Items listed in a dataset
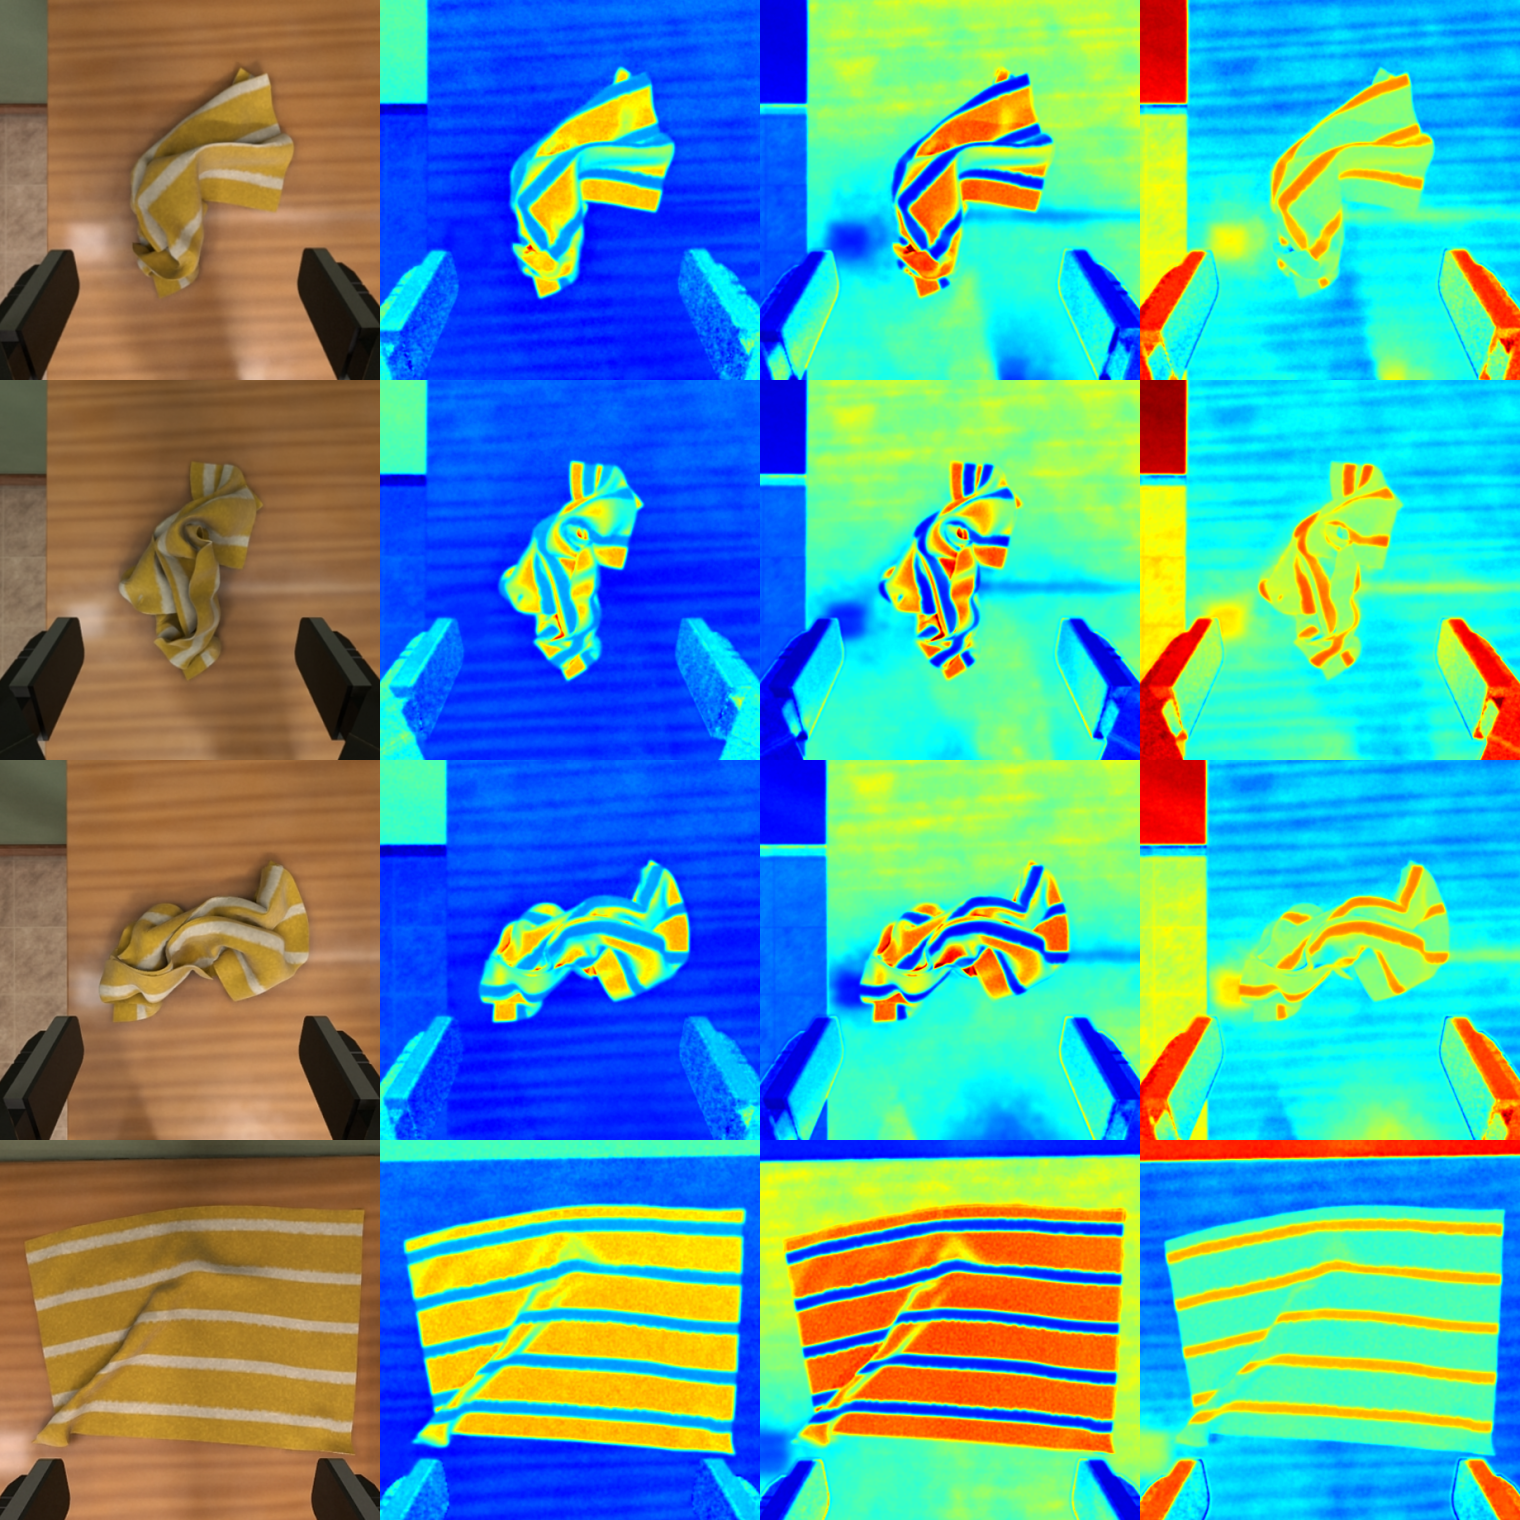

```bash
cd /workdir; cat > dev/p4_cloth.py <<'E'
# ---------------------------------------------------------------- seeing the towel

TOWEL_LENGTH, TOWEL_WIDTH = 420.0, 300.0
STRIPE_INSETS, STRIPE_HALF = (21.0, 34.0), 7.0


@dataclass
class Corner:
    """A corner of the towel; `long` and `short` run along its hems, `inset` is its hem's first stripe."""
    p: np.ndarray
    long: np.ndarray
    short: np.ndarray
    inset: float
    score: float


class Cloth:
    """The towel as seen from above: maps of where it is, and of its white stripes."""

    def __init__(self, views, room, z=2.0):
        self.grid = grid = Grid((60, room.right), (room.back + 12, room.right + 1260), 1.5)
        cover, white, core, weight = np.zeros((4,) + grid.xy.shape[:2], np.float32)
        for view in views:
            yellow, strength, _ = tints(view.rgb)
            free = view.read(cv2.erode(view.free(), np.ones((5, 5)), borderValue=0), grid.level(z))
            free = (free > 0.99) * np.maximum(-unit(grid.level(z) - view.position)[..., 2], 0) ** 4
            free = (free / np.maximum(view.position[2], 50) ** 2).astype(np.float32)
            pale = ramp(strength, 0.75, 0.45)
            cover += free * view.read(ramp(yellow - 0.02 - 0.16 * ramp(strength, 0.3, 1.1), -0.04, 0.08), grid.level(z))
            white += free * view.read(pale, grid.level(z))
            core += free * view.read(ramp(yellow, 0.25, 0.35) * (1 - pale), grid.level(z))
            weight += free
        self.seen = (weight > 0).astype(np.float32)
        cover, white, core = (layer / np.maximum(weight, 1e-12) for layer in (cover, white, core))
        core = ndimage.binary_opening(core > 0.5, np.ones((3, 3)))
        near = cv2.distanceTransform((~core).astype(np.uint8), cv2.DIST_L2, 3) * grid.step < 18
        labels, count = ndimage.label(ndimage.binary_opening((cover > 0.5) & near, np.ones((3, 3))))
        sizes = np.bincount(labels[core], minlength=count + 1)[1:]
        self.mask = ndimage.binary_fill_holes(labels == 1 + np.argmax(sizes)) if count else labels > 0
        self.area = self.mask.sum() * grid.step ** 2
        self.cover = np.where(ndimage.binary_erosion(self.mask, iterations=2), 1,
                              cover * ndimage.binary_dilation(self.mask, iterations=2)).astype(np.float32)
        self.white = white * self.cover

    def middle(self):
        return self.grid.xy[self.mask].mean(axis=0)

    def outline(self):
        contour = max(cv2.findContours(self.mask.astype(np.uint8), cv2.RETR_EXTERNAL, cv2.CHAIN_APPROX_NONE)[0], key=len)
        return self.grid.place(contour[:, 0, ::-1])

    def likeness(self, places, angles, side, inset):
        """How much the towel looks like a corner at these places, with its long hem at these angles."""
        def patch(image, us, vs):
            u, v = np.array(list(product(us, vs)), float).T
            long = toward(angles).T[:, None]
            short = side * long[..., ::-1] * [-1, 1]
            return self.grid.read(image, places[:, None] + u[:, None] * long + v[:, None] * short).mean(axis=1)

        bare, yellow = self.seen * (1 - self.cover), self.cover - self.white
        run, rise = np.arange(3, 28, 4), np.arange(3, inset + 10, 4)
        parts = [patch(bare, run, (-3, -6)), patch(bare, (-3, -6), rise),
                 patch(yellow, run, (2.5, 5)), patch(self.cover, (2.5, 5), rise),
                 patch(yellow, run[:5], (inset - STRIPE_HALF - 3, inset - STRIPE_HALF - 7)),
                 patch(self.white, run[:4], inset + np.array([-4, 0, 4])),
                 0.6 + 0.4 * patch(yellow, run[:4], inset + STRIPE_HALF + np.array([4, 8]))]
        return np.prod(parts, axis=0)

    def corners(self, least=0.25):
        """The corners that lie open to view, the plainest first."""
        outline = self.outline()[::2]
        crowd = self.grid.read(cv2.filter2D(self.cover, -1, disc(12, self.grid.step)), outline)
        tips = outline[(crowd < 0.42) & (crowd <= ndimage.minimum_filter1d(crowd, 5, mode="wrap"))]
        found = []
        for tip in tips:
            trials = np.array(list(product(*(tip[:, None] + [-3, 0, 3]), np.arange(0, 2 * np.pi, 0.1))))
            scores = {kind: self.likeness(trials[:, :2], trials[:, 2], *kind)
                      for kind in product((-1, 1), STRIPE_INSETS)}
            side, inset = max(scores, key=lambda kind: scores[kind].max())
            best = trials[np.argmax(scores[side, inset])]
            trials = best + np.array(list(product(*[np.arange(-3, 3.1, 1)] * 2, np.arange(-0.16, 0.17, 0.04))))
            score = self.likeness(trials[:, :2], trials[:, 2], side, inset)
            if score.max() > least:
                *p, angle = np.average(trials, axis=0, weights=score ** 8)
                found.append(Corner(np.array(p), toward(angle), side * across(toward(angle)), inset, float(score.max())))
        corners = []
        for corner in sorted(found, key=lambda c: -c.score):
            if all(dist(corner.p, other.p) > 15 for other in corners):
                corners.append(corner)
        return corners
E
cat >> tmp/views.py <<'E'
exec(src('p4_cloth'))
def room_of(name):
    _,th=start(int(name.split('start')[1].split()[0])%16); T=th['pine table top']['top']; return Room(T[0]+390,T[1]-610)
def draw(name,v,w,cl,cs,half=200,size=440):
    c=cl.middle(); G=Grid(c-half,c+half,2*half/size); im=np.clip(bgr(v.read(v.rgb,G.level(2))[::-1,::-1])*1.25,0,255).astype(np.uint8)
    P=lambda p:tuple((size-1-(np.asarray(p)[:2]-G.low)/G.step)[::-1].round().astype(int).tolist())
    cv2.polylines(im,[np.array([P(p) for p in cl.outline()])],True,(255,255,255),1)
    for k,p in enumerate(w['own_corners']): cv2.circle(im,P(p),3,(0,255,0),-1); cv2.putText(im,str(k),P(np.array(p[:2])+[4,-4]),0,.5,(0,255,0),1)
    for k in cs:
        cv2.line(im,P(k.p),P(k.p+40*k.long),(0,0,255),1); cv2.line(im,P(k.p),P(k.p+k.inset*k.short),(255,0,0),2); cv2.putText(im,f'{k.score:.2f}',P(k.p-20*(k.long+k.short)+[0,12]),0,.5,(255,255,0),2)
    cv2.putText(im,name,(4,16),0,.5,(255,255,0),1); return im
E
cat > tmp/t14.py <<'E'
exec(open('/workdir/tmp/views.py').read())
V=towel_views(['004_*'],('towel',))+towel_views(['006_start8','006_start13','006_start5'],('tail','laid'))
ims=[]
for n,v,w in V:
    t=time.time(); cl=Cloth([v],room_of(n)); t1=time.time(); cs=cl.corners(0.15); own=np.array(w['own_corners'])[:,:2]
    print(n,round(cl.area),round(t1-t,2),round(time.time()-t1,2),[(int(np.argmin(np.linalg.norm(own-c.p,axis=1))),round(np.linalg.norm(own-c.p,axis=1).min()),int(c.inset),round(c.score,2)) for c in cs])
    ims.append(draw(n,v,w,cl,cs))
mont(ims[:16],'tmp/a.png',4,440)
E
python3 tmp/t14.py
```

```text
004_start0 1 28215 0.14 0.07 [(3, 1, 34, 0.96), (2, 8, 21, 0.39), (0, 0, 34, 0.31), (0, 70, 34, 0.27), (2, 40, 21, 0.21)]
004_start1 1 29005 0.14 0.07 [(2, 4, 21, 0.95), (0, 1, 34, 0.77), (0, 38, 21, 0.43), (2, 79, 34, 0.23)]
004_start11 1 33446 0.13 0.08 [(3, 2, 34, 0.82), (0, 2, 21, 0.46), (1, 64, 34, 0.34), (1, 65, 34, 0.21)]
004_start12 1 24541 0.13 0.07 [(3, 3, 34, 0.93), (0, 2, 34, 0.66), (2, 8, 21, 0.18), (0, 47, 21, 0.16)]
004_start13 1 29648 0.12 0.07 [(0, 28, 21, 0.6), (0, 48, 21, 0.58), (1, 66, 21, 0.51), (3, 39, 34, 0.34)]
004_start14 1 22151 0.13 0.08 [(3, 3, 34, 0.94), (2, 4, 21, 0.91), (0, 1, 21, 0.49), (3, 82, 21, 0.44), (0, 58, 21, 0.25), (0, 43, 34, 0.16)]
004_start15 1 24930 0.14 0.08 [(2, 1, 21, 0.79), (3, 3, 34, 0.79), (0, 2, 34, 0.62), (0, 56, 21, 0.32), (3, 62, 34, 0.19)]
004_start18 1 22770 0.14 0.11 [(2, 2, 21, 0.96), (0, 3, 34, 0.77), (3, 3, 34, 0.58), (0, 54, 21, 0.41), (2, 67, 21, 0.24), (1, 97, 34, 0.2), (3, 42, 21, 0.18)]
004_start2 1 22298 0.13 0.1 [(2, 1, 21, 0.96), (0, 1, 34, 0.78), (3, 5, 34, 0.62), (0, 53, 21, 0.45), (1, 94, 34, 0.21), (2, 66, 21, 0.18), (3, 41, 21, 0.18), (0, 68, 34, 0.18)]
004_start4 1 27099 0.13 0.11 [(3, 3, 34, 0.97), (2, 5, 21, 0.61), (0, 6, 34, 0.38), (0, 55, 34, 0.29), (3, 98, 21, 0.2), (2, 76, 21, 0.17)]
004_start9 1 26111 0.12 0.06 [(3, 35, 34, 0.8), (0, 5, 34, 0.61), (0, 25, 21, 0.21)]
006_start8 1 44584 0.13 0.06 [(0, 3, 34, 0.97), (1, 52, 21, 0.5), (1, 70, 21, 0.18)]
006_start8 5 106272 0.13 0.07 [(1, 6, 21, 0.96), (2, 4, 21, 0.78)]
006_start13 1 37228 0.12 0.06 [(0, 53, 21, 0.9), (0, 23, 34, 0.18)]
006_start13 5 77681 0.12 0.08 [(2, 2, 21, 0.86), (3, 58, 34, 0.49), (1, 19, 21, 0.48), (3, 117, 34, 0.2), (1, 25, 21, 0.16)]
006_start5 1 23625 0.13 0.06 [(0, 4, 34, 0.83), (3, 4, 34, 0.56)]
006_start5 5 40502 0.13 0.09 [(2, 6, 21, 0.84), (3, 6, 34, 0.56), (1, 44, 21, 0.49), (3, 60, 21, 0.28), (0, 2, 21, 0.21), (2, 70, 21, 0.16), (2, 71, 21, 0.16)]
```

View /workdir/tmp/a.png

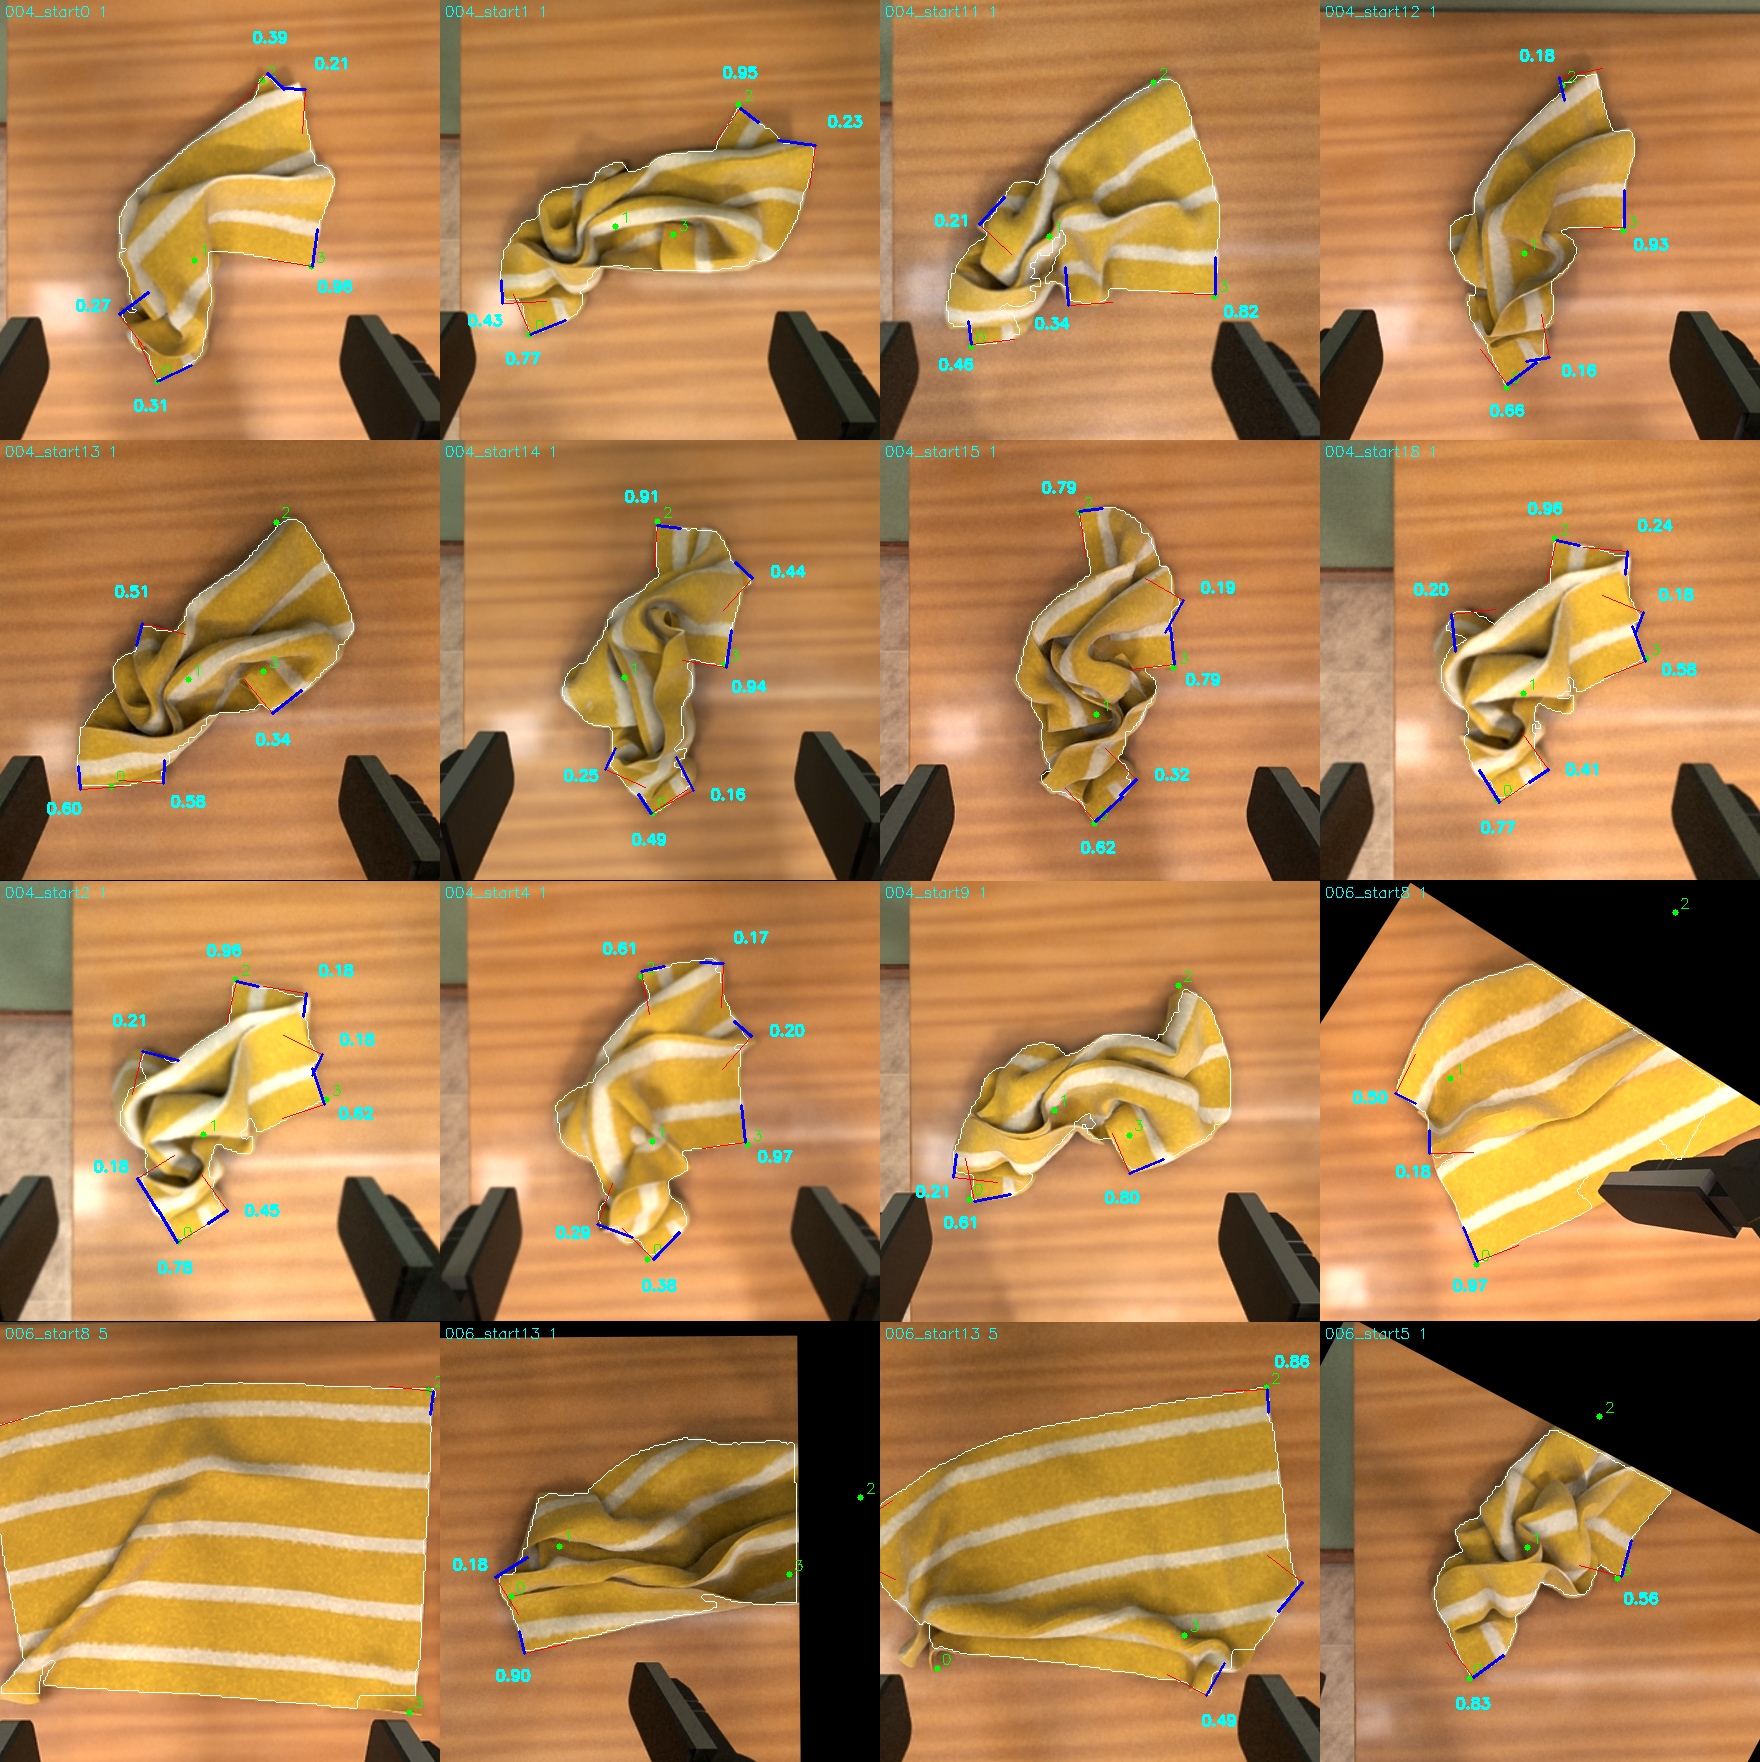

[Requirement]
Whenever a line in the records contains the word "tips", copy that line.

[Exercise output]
        tips = outline[(crowd < 0.42) & (crowd <= ndimage.minimum_filter1d(crowd, 5, mode="wrap"))]
        for tip in tips:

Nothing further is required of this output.